Exhibit 5.1
Gordon Ho
+1 650 843 5190
gho@cooley.com
June 23, 2020
Revance Therapeutics, Inc.
7555 Gateway Boulevard
Newark, California 94560
Ladies and Gentlemen:
We have represented Revance Therapeutics, Inc., a Delaware Corporation (the “Company”), in connection with a registration statement on FormS-4 (No.333-239059) (as amended, the “Registration Statement”), filed by the Company with the Securities and Exchange Commission (the “Commission”) under the Securities Act of 1933, as amended (the “Securities Act”).
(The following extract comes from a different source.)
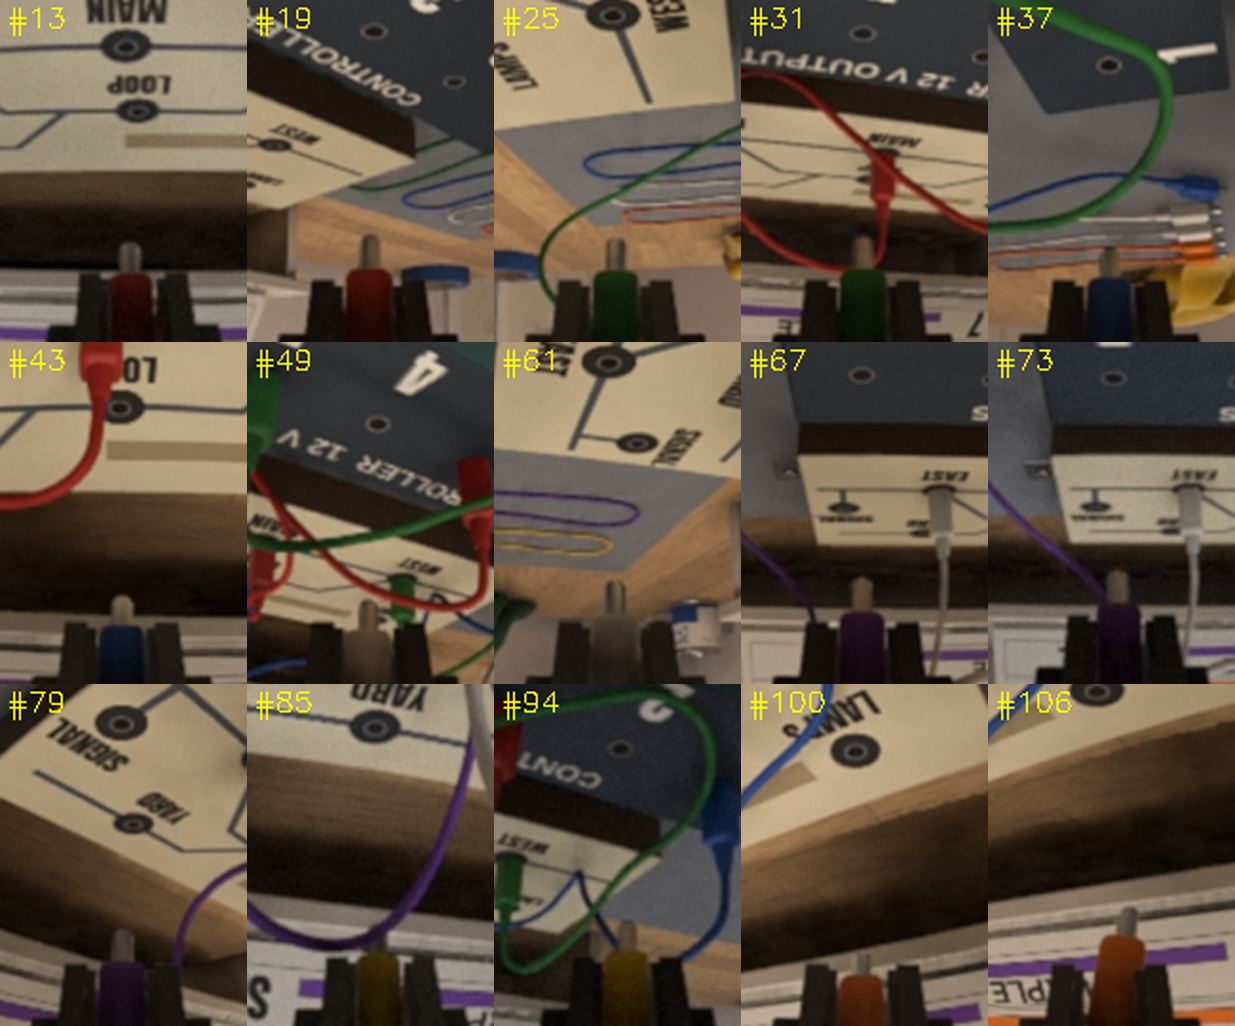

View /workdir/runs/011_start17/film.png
The Registration Statement provides for the registration by the Company of 8,563,171 shares of the Company’s Common Stock, par value $0.001 per share (the “Shares”), to be issued upon consummation of the merger (the “Merger”) of Heart Merger Sub, Inc., a Delaware corporation and wholly-owned subsidiary of the Company (“Merger Sub”), with and into Hint, Inc., a Delaware corporation (“Hint”), pursuant to that certain Agreement and Plan of Merger, dated May 18, 2020, by and among the Company, Merger Sub, Hint and Fortis Advisors LLC (the “Merger Agreement”).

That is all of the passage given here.